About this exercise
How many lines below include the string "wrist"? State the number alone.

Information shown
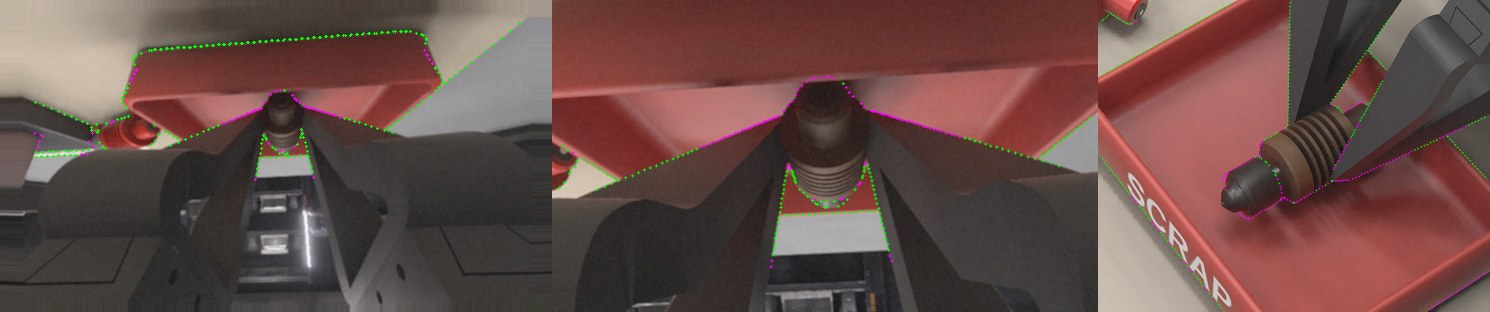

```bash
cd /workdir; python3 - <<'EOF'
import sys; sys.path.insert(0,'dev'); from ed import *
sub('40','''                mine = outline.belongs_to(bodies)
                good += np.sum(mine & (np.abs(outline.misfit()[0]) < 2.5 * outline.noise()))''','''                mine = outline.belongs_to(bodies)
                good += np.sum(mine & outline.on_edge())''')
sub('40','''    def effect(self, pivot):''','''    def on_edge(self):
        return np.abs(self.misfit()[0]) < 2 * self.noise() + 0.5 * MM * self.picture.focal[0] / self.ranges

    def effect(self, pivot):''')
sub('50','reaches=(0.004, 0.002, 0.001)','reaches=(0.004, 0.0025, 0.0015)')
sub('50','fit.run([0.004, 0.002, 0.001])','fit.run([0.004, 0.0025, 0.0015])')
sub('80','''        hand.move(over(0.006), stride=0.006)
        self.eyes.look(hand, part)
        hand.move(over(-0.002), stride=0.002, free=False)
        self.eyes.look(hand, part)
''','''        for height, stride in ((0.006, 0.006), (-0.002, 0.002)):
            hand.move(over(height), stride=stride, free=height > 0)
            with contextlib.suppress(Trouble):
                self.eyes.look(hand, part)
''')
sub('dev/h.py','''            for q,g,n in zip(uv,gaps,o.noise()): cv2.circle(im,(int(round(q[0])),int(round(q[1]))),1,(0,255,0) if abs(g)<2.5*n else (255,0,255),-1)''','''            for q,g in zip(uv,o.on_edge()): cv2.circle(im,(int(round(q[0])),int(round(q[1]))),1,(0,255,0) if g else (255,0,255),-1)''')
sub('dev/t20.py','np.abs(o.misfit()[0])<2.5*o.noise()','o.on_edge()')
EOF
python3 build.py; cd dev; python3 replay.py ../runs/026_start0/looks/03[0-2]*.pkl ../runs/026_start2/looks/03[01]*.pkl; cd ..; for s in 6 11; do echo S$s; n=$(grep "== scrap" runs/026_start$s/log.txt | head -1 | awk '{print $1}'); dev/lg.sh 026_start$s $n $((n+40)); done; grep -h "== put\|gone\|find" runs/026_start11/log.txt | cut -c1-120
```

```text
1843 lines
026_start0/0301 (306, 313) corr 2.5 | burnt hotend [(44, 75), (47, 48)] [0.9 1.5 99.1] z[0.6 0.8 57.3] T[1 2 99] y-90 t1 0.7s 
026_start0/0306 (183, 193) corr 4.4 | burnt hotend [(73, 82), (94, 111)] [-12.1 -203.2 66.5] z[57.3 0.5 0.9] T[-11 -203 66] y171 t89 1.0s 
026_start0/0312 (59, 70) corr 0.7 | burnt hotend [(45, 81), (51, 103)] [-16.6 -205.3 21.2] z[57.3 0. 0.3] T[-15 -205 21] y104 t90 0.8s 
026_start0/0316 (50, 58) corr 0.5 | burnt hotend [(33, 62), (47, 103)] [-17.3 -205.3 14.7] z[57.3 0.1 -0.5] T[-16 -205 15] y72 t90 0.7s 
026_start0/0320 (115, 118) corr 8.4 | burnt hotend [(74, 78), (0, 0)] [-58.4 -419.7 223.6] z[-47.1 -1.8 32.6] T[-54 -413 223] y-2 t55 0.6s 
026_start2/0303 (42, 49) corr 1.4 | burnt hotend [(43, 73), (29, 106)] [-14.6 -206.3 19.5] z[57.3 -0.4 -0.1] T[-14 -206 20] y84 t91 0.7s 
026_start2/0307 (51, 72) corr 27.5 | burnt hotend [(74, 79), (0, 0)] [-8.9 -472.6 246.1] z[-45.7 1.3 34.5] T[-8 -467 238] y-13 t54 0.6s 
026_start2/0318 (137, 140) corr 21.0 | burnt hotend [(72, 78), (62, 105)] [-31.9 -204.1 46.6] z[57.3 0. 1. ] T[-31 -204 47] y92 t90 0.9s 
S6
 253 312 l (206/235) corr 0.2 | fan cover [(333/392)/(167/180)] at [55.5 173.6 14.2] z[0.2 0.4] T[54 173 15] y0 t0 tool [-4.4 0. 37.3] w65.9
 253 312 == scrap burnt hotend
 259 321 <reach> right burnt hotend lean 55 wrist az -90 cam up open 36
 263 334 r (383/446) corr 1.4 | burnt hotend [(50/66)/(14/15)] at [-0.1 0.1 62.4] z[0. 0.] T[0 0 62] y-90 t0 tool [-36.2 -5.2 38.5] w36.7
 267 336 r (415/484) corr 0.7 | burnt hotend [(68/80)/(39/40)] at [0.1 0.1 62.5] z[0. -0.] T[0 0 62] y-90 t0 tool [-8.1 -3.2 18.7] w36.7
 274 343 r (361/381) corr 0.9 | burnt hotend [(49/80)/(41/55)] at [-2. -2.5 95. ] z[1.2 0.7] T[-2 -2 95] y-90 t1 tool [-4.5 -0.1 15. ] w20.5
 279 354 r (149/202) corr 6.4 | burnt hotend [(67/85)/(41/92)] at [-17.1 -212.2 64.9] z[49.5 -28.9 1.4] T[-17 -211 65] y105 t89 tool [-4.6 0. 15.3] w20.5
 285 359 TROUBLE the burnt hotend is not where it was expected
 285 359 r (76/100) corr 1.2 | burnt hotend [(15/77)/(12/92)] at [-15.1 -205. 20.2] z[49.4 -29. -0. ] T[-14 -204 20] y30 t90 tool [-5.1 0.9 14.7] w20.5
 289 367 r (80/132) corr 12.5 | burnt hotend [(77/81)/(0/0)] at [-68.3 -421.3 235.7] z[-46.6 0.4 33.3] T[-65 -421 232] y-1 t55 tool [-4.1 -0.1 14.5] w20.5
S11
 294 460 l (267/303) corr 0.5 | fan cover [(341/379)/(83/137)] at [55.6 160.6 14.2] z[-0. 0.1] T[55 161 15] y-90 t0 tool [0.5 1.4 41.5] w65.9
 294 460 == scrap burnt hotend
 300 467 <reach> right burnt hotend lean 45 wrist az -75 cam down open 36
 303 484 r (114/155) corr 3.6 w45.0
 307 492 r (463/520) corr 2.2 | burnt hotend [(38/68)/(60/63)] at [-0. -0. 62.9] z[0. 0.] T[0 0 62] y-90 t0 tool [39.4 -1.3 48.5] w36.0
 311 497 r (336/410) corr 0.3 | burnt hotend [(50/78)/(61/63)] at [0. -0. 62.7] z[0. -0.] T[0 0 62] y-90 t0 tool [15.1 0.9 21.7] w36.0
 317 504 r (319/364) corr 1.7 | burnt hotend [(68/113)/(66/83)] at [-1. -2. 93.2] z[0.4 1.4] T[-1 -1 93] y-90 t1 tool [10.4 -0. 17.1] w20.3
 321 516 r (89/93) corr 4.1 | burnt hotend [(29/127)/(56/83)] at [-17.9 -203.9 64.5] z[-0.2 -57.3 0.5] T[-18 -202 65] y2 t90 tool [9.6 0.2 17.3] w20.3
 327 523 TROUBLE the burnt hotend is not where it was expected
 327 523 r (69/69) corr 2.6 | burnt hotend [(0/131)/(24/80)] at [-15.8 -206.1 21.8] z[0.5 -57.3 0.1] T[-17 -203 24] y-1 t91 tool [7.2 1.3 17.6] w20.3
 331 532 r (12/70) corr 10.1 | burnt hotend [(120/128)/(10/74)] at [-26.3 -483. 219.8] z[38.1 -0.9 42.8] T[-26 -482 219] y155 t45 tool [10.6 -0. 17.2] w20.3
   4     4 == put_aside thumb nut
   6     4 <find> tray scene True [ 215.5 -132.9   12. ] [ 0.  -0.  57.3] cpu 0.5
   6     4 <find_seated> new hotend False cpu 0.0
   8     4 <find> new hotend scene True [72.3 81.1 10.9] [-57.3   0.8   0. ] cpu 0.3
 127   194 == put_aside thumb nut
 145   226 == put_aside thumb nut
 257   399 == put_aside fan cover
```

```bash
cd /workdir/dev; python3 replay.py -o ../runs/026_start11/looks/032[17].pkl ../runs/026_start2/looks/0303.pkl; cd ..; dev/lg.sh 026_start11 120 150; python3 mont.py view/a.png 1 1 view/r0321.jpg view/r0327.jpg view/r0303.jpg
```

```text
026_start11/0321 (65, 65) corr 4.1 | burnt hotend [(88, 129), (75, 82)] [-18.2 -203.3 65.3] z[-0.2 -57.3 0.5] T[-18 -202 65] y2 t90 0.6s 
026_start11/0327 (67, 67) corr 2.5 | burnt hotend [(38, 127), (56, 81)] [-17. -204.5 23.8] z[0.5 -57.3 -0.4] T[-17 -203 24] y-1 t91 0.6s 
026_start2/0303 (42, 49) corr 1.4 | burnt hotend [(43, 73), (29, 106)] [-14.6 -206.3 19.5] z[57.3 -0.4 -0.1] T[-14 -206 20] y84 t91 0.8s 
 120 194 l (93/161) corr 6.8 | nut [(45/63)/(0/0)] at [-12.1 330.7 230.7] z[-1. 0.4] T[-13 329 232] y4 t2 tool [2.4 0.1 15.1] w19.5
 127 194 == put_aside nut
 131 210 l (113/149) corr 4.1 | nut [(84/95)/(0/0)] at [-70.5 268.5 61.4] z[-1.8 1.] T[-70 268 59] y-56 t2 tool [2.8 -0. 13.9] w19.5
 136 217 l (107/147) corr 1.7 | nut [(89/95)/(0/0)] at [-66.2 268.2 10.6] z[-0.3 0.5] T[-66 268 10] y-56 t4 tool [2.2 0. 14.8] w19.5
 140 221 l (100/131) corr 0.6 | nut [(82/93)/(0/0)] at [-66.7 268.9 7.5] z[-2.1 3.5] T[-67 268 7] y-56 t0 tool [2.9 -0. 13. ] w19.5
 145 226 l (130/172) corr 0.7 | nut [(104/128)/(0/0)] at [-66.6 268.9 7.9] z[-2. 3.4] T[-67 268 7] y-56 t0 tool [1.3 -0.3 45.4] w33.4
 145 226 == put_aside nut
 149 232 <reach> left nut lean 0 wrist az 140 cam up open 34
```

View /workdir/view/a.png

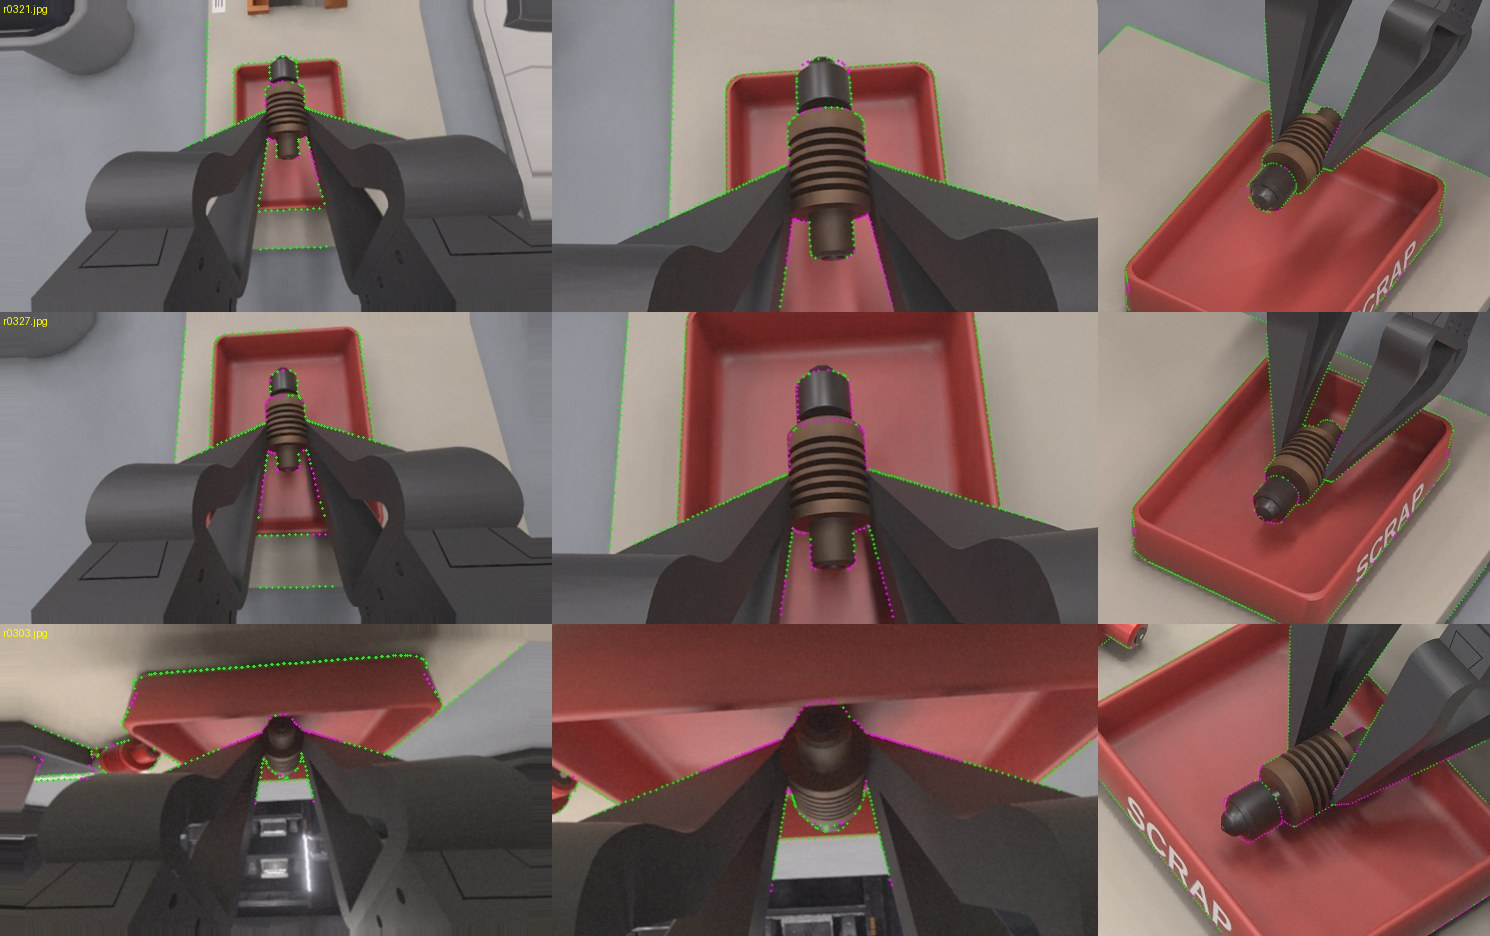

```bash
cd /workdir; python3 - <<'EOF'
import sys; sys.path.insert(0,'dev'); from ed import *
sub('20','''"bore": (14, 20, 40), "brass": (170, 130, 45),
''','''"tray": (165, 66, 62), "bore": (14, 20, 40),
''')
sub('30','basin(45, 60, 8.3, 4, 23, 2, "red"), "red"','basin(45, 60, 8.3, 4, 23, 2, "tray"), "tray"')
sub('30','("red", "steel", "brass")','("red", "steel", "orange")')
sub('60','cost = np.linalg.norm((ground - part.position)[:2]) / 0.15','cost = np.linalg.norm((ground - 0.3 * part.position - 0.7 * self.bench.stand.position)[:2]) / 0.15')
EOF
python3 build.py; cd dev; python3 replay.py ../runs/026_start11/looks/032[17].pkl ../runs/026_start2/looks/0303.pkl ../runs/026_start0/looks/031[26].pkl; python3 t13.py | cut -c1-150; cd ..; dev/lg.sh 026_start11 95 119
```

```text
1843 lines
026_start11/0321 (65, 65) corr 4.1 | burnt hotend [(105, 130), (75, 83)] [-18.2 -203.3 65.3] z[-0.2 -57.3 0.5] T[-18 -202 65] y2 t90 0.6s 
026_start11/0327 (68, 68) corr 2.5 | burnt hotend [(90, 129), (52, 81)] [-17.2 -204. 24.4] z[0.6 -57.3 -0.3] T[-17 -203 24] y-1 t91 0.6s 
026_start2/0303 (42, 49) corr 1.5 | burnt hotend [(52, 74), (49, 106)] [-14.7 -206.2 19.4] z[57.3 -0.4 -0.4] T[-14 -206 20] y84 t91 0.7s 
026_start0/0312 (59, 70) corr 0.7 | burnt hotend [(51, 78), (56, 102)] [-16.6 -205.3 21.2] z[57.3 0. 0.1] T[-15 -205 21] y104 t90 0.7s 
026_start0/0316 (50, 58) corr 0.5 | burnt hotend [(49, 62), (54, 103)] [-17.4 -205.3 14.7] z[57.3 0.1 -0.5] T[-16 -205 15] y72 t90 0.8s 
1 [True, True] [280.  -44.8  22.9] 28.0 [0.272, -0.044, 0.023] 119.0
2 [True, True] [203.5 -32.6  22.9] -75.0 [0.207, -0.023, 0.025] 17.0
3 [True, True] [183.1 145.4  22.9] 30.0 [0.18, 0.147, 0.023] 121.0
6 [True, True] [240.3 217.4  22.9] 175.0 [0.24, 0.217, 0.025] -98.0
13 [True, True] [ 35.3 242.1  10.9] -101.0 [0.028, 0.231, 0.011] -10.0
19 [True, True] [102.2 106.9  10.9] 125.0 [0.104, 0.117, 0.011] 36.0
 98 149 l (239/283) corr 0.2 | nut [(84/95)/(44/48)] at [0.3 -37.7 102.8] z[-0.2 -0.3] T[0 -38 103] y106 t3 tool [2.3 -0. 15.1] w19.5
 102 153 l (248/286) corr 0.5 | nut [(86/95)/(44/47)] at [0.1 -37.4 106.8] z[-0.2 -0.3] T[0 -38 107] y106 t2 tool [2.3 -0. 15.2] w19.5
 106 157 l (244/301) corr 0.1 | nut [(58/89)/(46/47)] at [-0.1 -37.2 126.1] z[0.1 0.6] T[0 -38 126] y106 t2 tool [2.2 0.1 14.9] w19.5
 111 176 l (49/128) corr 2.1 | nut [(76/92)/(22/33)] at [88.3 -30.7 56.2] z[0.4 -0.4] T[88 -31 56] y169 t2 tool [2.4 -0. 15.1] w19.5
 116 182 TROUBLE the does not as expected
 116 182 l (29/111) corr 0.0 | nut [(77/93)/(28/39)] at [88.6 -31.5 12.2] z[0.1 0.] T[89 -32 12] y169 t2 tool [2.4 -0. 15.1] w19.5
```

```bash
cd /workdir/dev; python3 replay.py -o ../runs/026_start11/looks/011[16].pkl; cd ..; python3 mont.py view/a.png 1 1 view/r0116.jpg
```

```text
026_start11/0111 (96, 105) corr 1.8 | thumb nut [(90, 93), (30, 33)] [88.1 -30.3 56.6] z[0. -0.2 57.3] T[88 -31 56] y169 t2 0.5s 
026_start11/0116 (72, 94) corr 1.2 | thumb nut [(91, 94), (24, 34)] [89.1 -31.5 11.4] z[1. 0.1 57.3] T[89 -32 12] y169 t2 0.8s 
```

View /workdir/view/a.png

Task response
3